Nous arrivons à Puerto Maldonado au matin. L’atmosphère est moite. A peine arrivés, nous embarquons sur un petit bateau à l’allure de pirogue pour rejoindre la Reserva Amazonica. Au cœur de 30 hectares de forêt, quelques lodges bordent la rivière. Dès lors, les réseaux sont coupés : pas d’internet, pas de téléphone et un accès à l’électricité restreint à certaines plages horaires. Bienvenue dans la jungle.
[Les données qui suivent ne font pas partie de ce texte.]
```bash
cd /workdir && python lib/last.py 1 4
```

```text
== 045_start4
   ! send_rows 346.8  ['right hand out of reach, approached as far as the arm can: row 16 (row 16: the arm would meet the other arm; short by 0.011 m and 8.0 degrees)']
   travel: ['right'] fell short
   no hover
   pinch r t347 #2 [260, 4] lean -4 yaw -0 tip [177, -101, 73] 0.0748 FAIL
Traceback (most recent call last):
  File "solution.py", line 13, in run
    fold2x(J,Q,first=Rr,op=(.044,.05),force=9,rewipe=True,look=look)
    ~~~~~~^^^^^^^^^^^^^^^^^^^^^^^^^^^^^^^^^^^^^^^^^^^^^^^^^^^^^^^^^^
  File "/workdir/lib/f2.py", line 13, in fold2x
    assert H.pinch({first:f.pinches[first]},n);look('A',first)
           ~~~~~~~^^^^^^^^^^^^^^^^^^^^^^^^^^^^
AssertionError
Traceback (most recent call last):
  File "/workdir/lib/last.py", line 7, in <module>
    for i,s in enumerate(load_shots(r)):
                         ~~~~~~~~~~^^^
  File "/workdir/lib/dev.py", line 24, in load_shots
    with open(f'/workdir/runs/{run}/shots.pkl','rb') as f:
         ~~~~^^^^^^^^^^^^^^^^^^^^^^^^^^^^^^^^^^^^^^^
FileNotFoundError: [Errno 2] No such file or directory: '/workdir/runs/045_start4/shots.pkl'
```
En guise d’introduction à la forêt amazonienne, notre guide, Justo, nous enseigne une leçon essentielle : ici, la première étape est d’apprendre à observer. La forêt est un univers de camouflage. Tout s’y cache. En chemin, il nous indique des espèces emblématiques, dont certaines ont des propriétés médicinales... et des noms très évocateurs : Griffes de chat, Côtes d’Adam, Doigts de Diable, Queues de Sirène, Roses de Porcelaine, Cervelles de Singes, Arbres de Fer ou encore Sang de Dragon, dont la sève rouge sang se transforme en pommade blanche lorsqu’on l’étale sur la peau. En regardant attentivement, il devient évident que chaque parcelle de la forêt recèle un impressionnant enchevêtrement de vie. Il n’y a jamais « une » plante ou « un » arbre. Chaque espèce est plurielle, intimement liée à d’autres. Une danse féroce est partout engagée, dans laquelle toutes les ruses sont permises. L’exemple du ficus parasite est à ce titre fascinant : à son état précoce, cette petite liane agrippée au tronc d’un cocotier semble chétive. A son stade ultime, nous la retrouvons métamorphosée en arbre gigantesque, de plusieurs mètres de diamètre et de quarante mètres de hauteur, au centre duquel l’ancien tronc, asphyxié, semble désormais minuscule. L’Amazonie est emplie de récits impitoyables.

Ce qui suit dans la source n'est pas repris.